I’m getting better at making use of the moments in between tasks and time spent waiting for the next event to begin. This is time to jot a few notes, write a paragraph, read a page or two, or even step outside for a short walk, though we aren’t having the best weather for it today. Still, the rest of the week is looking warmer and there’s no doubt my sour mood will sweeten in the sun.

Over the weekend, I accidentally broke my blog trying out a new theme. At first, I panicked. I cannot count the hours I put into making this place just right, but after poking around and trying to put things back the way they were, I realized this may have been the reset I needed and the perfect start to my digital spring cleaning.
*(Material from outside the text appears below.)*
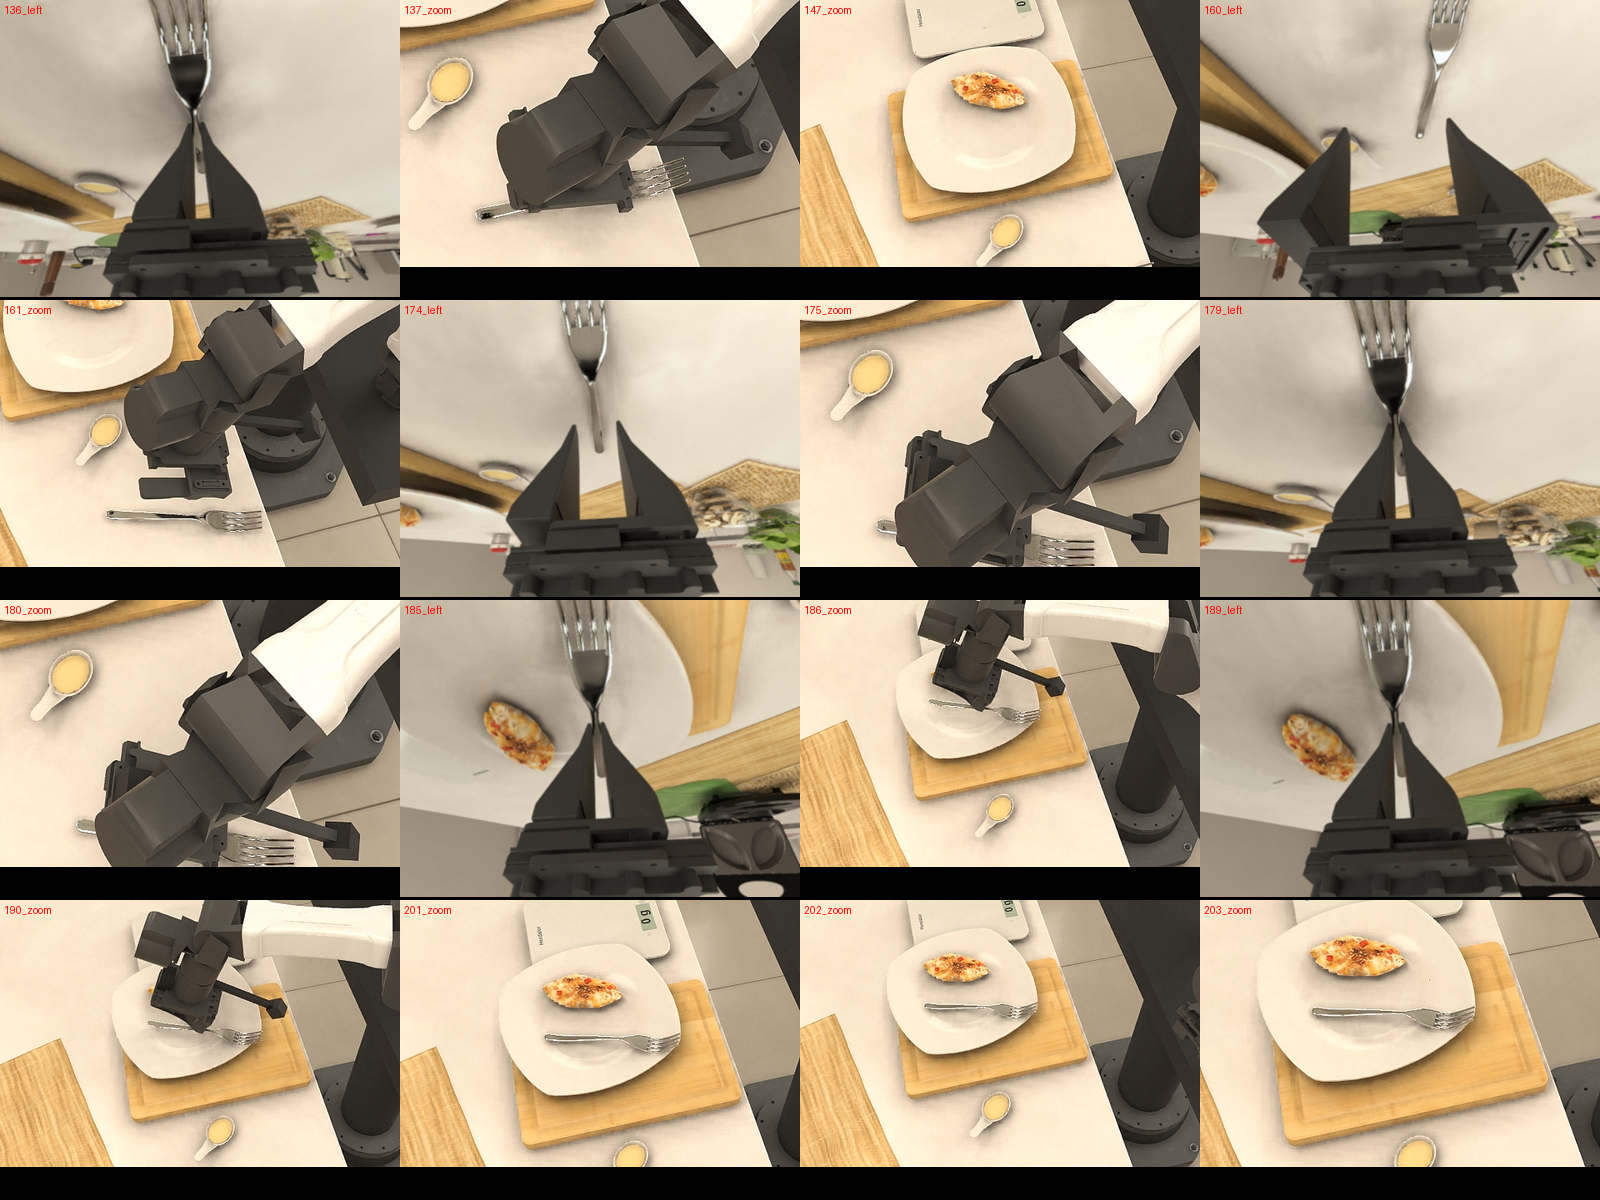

When I reactivated the old theme, all the widgets in the sidebar were gone along with the custom CSS settings. I tried to rebuild them but with WordPress’s move to block editing, many of my old widgets and settings are no longer available in the form I added them in so many years ago. But, you know what? I never really needed all that, anyway. From now on, I’m going to keep it simple on the homepage but refine and expand my use of pages, tags, and categories.

My dream is to create a place in constant flux, a place with surprises, but I fear this theme, and perhaps even this platform is not conducive to that sort of digital growth. I can’t say what that means, but only ask that you bear with me through changes great and small.